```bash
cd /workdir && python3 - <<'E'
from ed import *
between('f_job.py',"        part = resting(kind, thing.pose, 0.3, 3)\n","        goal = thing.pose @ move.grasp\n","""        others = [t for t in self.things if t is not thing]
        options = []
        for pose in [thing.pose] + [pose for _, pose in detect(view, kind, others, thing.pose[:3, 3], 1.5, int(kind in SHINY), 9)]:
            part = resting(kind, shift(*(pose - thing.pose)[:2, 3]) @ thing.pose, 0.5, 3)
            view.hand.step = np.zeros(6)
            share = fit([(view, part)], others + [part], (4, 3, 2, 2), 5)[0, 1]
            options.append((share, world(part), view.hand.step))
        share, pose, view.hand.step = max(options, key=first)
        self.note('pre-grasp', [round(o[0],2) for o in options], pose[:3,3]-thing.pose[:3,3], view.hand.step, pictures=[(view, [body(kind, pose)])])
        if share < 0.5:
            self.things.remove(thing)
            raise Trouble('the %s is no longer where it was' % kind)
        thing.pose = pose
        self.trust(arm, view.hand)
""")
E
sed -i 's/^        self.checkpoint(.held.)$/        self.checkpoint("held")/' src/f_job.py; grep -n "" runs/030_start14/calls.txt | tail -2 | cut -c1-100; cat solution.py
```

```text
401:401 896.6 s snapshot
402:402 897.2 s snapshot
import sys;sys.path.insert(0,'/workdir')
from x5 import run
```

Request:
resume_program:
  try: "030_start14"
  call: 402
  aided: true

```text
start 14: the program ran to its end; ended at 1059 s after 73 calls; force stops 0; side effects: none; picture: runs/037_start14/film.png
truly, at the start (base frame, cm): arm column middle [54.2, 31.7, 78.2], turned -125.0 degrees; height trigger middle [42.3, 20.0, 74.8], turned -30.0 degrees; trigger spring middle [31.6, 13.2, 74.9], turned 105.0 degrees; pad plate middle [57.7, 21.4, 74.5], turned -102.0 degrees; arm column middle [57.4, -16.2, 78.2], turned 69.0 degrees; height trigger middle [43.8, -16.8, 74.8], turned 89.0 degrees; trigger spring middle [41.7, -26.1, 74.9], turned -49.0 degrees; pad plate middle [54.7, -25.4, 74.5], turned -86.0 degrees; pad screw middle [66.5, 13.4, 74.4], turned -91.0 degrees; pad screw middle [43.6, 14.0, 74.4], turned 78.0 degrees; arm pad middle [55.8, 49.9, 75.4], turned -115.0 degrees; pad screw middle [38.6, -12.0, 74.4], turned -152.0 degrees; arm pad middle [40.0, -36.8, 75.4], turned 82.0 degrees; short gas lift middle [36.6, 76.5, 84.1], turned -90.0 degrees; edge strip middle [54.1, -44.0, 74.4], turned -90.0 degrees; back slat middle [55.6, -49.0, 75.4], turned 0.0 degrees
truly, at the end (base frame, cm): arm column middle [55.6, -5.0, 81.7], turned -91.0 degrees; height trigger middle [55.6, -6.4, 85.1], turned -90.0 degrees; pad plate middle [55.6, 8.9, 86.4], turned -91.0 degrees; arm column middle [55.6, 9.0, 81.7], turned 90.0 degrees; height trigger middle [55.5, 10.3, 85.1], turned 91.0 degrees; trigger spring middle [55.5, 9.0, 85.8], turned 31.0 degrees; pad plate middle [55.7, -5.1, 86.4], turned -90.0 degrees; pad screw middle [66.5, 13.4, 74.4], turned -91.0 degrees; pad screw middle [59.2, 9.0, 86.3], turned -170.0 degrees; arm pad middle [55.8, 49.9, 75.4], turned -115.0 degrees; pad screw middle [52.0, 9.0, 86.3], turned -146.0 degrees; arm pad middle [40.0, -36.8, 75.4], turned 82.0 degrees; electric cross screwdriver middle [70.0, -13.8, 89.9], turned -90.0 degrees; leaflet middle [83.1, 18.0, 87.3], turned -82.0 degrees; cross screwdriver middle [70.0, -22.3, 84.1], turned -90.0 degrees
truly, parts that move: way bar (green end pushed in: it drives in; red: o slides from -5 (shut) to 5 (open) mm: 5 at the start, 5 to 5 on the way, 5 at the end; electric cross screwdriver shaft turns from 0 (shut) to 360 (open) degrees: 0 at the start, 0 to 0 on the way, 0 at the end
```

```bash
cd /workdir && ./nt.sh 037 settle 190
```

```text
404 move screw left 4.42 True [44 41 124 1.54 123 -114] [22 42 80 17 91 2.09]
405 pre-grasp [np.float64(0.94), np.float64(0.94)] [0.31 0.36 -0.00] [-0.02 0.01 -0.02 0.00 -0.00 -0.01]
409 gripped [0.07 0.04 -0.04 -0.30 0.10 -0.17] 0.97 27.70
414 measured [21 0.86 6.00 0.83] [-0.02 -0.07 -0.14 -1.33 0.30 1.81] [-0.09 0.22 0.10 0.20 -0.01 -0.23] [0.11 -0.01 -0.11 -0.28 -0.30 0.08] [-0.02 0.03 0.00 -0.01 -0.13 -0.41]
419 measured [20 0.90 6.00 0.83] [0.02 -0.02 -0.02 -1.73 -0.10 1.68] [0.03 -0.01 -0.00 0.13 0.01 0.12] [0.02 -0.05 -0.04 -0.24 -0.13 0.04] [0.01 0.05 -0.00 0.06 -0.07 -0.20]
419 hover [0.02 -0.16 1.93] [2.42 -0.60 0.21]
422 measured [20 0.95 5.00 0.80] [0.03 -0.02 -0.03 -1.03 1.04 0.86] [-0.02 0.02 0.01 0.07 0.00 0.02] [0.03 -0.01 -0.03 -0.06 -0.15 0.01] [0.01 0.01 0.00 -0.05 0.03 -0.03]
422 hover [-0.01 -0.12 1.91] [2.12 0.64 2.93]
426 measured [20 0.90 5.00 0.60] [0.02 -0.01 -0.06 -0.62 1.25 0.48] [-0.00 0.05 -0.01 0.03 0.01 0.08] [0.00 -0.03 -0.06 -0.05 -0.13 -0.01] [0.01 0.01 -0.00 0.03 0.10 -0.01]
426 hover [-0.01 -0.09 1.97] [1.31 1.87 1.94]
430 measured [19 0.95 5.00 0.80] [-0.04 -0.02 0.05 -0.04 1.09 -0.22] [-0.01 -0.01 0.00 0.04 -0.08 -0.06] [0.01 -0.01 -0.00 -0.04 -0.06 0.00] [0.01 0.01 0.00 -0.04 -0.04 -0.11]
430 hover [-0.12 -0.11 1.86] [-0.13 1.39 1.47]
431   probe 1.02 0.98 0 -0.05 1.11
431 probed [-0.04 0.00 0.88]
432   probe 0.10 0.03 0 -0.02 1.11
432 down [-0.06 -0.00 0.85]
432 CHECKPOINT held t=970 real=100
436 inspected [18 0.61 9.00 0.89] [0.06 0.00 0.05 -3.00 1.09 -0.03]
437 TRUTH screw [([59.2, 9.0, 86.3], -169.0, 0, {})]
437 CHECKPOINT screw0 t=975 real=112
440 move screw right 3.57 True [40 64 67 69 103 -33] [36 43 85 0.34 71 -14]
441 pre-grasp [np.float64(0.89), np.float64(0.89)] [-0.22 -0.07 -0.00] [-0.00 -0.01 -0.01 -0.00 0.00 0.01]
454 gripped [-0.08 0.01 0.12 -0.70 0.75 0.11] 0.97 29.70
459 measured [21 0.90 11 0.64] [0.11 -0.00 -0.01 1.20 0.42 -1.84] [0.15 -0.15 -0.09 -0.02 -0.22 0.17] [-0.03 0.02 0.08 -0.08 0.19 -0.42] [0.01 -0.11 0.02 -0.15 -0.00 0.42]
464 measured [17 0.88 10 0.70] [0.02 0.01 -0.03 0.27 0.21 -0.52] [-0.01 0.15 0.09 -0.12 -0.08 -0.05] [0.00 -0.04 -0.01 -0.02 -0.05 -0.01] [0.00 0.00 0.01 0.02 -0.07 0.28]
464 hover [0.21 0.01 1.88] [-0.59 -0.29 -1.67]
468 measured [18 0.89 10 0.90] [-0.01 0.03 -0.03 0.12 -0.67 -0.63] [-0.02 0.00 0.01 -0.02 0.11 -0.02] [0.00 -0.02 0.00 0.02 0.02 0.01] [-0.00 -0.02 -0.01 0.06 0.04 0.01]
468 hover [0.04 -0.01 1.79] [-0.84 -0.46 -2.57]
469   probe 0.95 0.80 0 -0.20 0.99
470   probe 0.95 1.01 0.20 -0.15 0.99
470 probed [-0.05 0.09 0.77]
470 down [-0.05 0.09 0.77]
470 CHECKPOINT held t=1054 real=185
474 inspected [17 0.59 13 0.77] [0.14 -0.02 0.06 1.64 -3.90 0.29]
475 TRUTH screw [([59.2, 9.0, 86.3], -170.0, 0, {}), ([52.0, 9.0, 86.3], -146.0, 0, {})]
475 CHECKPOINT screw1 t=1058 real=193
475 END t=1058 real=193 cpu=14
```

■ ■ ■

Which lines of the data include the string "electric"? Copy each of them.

truly, at the end (base frame, cm): arm column middle [55.6, -5.0, 81.7], turned -91.0 degrees; height trigger middle [55.6, -6.4, 85.1], turned -90.0 degrees; pad plate middle [55.6, 8.9, 86.4], turned -91.0 degrees; arm column middle [55.6, 9.0, 81.7], turned 90.0 degrees; height trigger middle [55.5, 10.3, 85.1], turned 91.0 degrees; trigger spring middle [55.5, 9.0, 85.8], turned 31.0 degrees; pad plate middle [55.7, -5.1, 86.4], turned -90.0 degrees; pad screw middle [66.5, 13.4, 74.4], turned -91.0 degrees; pad screw middle [59.2, 9.0, 86.3], turned -170.0 degrees; arm pad middle [55.8, 49.9, 75.4], turned -115.0 degrees; pad screw middle [52.0, 9.0, 86.3], turned -146.0 degrees; arm pad middle [40.0, -36.8, 75.4], turned 82.0 degrees; electric cross screwdriver middle [70.0, -13.8, 89.9], turned -90.0 degrees; leaflet middle [83.1, 18.0, 87.3], turned -82.0 degrees; cross screwdriver middle [70.0, -22.3, 84.1], turned -90.0 degrees
truly, parts that move: way bar (green end pushed in: it drives in; red: o slides from -5 (shut) to 5 (open) mm: 5 at the start, 5 to 5 on the way, 5 at the end; electric cross screwdriver shaft turns from 0 (shut) to 360 (open) degrees: 0 at the start, 0 to 0 on the way, 0 at the end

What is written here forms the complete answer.